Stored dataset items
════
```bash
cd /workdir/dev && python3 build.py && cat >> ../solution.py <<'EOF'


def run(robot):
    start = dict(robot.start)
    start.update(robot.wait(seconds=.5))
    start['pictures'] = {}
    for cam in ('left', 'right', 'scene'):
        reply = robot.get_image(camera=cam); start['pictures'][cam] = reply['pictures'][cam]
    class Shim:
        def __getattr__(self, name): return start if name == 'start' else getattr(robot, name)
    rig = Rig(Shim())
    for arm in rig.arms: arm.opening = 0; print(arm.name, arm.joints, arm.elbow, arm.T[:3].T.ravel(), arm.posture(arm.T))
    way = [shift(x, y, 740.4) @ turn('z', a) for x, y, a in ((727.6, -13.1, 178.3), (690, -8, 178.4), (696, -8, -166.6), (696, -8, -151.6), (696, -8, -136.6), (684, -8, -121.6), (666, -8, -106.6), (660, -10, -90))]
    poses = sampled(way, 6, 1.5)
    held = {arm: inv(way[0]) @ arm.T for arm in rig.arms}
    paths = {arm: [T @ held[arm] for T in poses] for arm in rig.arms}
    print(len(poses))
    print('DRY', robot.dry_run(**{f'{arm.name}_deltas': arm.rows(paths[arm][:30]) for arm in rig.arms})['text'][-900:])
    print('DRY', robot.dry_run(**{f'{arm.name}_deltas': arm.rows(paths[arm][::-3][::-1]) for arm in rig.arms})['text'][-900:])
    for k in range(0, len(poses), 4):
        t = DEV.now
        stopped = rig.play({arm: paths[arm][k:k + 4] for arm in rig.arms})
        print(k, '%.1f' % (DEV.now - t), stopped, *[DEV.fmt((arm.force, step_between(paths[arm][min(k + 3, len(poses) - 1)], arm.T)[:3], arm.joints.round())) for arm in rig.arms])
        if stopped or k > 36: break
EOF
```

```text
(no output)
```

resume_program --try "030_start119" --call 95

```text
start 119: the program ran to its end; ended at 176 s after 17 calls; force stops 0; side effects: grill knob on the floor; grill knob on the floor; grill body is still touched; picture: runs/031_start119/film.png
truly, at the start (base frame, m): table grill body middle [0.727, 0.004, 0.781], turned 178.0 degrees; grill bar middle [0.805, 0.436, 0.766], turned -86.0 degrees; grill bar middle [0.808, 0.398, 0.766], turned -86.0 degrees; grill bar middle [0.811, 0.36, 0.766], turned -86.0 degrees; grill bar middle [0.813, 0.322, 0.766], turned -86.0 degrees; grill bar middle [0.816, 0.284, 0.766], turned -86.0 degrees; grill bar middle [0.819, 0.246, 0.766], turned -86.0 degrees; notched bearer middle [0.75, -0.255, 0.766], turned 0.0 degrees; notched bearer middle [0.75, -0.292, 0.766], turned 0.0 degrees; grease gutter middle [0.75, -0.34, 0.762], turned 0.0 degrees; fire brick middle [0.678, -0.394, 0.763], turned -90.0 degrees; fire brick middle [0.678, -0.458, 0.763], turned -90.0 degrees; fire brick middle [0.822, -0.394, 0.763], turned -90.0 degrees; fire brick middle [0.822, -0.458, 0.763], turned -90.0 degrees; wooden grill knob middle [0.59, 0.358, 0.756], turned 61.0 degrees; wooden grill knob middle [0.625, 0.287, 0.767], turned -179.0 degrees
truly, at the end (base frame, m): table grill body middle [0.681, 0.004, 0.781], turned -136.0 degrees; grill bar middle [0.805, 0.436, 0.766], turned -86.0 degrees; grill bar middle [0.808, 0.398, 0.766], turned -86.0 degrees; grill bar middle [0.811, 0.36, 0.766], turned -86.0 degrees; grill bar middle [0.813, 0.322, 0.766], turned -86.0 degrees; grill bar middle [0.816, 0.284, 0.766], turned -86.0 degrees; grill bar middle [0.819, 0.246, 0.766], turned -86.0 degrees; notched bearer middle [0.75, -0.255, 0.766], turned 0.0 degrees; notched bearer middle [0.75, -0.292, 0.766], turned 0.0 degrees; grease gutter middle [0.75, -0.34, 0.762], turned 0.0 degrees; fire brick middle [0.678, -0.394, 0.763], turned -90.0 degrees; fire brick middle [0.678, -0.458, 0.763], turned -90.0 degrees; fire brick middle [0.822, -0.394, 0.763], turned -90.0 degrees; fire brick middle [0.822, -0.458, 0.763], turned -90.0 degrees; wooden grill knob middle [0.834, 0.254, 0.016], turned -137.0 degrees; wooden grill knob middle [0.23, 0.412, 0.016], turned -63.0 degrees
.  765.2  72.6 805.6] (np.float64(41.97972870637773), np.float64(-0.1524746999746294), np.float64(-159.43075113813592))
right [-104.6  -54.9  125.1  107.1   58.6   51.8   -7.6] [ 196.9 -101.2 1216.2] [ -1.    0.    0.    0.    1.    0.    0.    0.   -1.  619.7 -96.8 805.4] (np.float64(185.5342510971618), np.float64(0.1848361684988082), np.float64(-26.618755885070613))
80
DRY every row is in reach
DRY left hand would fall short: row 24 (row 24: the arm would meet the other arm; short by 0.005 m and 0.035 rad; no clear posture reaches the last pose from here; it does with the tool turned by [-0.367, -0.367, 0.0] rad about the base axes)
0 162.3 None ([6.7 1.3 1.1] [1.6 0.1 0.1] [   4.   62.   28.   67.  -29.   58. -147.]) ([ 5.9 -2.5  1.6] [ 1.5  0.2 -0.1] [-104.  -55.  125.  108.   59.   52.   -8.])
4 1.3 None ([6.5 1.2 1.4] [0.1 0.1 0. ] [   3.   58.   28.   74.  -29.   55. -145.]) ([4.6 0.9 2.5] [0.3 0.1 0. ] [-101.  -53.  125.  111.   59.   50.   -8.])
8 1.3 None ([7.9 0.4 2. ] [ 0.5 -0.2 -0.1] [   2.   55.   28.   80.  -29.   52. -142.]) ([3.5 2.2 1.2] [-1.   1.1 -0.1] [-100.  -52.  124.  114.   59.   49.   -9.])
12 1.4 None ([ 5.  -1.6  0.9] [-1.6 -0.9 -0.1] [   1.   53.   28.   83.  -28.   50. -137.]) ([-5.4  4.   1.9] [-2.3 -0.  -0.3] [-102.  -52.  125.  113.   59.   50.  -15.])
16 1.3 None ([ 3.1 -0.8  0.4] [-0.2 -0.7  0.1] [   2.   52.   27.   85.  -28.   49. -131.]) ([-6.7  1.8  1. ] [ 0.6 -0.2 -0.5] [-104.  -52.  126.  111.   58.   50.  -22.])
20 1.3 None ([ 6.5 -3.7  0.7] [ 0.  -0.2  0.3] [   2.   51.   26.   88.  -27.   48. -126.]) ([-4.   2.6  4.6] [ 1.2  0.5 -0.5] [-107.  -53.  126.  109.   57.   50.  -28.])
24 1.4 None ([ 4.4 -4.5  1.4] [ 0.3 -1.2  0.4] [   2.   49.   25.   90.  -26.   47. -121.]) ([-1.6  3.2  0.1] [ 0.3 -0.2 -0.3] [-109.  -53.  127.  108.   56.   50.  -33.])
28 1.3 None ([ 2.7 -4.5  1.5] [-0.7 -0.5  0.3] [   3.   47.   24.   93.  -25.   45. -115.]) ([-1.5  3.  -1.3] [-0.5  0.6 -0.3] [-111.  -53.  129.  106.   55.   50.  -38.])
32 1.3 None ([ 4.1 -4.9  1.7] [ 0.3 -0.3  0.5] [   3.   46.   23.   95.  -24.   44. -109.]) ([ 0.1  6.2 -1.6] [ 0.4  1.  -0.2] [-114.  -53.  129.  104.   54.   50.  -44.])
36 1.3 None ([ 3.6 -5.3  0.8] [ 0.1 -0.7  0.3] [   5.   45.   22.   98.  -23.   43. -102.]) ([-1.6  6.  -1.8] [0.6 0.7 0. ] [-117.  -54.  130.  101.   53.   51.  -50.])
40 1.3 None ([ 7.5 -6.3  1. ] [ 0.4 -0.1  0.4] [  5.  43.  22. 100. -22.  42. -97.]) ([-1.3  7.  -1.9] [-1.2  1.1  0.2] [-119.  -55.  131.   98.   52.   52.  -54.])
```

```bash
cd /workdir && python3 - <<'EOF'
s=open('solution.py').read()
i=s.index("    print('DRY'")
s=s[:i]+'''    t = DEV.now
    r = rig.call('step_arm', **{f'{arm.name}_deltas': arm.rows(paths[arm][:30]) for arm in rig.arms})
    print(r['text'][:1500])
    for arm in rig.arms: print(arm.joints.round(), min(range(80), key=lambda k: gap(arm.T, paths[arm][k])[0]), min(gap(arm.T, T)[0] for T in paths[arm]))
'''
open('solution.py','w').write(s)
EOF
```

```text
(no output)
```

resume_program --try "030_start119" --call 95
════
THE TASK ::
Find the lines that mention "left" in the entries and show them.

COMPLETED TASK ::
    for cam in ('left', 'right', 'scene'):
DRY left hand would fall short: row 24 (row 24: the arm would meet the other arm; short by 0.005 m and 0.035 rad; no clear posture reaches the last pose from here; it does with the tool turned by [-0.367, -0.367, 0.0] rad about the base axes)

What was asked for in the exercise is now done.